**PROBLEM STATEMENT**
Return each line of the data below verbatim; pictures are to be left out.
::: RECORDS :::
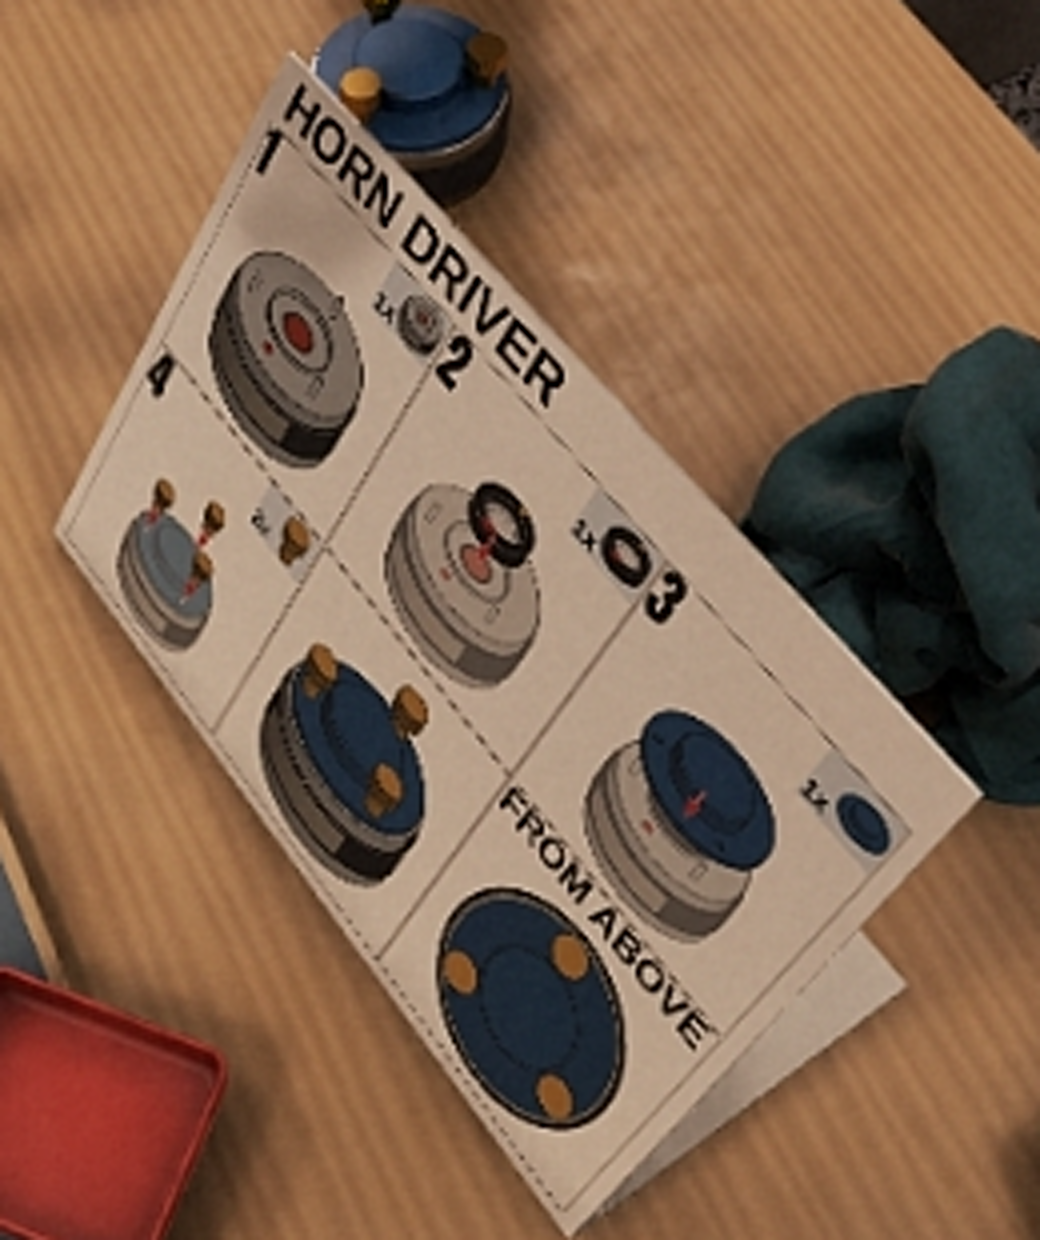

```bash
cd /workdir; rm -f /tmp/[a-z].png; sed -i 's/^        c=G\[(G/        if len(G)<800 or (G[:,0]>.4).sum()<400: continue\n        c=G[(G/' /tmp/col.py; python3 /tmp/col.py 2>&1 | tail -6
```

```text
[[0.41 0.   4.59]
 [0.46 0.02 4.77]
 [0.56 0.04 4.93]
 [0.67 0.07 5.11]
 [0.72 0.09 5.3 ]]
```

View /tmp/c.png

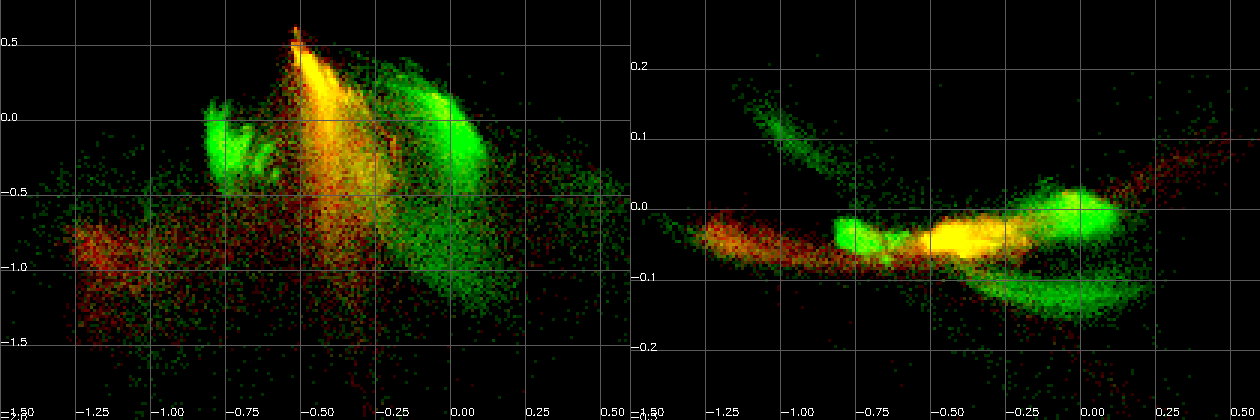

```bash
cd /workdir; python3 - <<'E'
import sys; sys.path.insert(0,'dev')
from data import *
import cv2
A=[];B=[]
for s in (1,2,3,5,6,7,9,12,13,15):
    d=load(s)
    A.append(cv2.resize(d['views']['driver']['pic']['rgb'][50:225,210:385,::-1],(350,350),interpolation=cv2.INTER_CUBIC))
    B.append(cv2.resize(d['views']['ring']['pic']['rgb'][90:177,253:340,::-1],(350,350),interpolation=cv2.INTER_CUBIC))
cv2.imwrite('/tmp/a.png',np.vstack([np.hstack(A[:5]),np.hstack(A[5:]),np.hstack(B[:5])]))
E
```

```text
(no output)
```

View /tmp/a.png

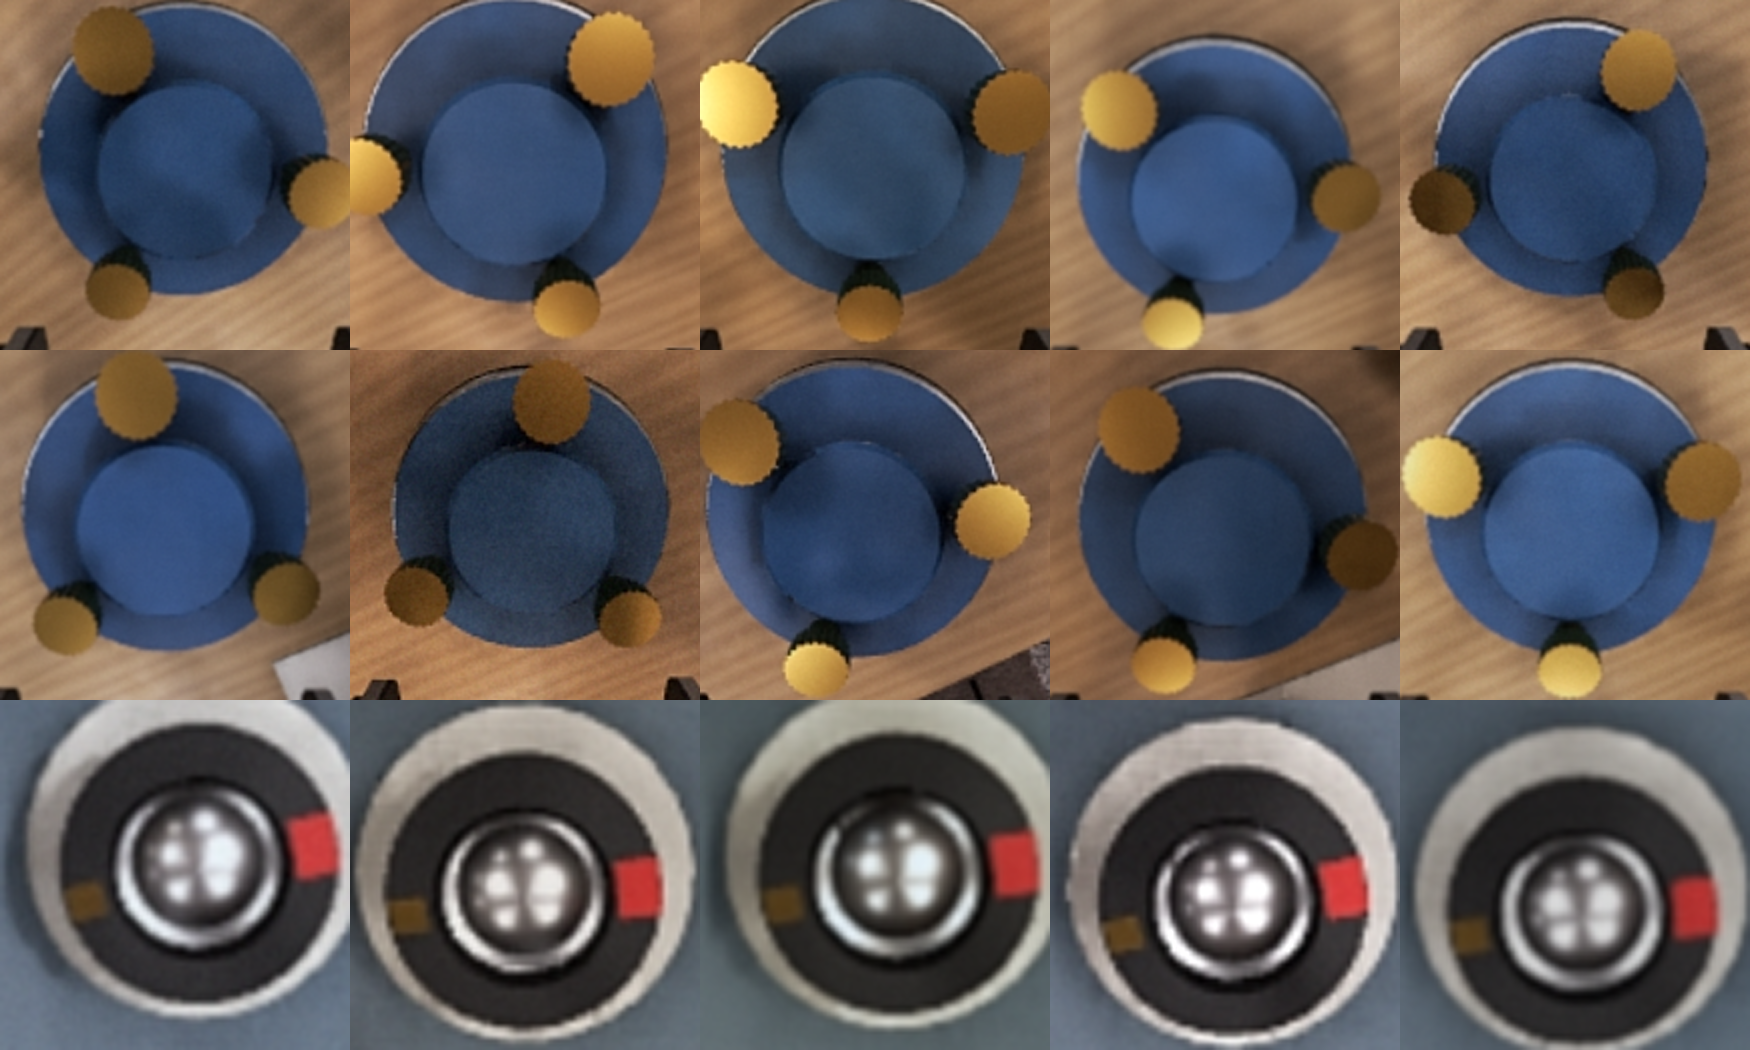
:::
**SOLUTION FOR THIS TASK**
```bash
cd /workdir; rm -f /tmp/[a-z].png; sed -i 's/^        c=G\[(G/        if len(G)<800 or (G[:,0]>.4).sum()<400: continue\n        c=G[(G/' /tmp/col.py; python3 /tmp/col.py 2>&1 | tail -6
```

```text
[[0.41 0.   4.59]
 [0.46 0.02 4.77]
 [0.56 0.04 4.93]
 [0.67 0.07 5.11]
 [0.72 0.09 5.3 ]]
```

View /tmp/c.png


```bash
cd /workdir; python3 - <<'E'
import sys; sys.path.insert(0,'dev')
from data import *
import cv2
A=[];B=[]
for s in (1,2,3,5,6,7,9,12,13,15):
    d=load(s)
    A.append(cv2.resize(d['views']['driver']['pic']['rgb'][50:225,210:385,::-1],(350,350),interpolation=cv2.INTER_CUBIC))
    B.append(cv2.resize(d['views']['ring']['pic']['rgb'][90:177,253:340,::-1],(350,350),interpolation=cv2.INTER_CUBIC))
cv2.imwrite('/tmp/a.png',np.vstack([np.hstack(A[:5]),np.hstack(A[5:]),np.hstack(B[:5])]))
E
```

```text
(no output)
```

View /tmp/a.png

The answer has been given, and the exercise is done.